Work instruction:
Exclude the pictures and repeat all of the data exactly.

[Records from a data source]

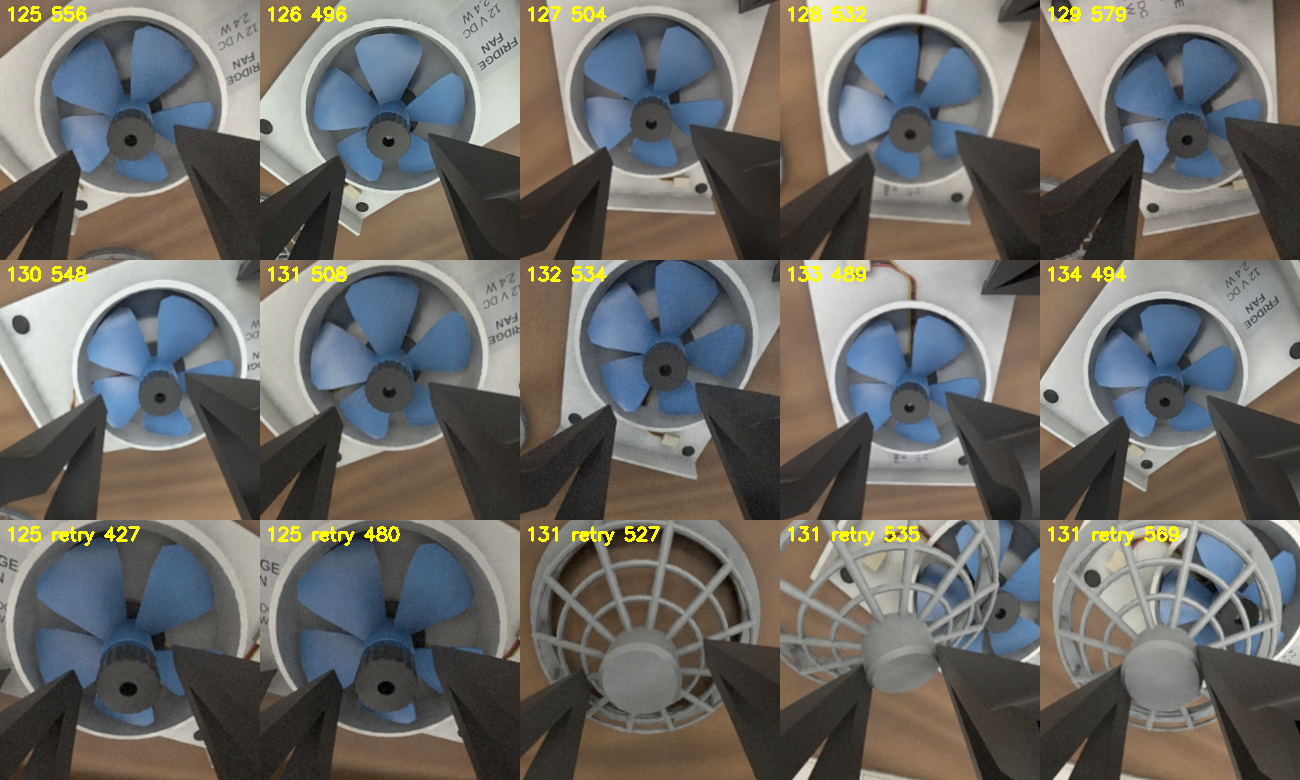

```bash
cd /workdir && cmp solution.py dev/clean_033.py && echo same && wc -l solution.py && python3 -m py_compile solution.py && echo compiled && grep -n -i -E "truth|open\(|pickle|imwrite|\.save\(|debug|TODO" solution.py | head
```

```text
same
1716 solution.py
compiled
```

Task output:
```bash
cd /workdir && cmp solution.py dev/clean_033.py && echo same && wc -l solution.py && python3 -m py_compile solution.py && echo compiled && grep -n -i -E "truth|open\(|pickle|imwrite|\.save\(|debug|TODO" solution.py | head
```

```text
same
1716 solution.py
compiled
```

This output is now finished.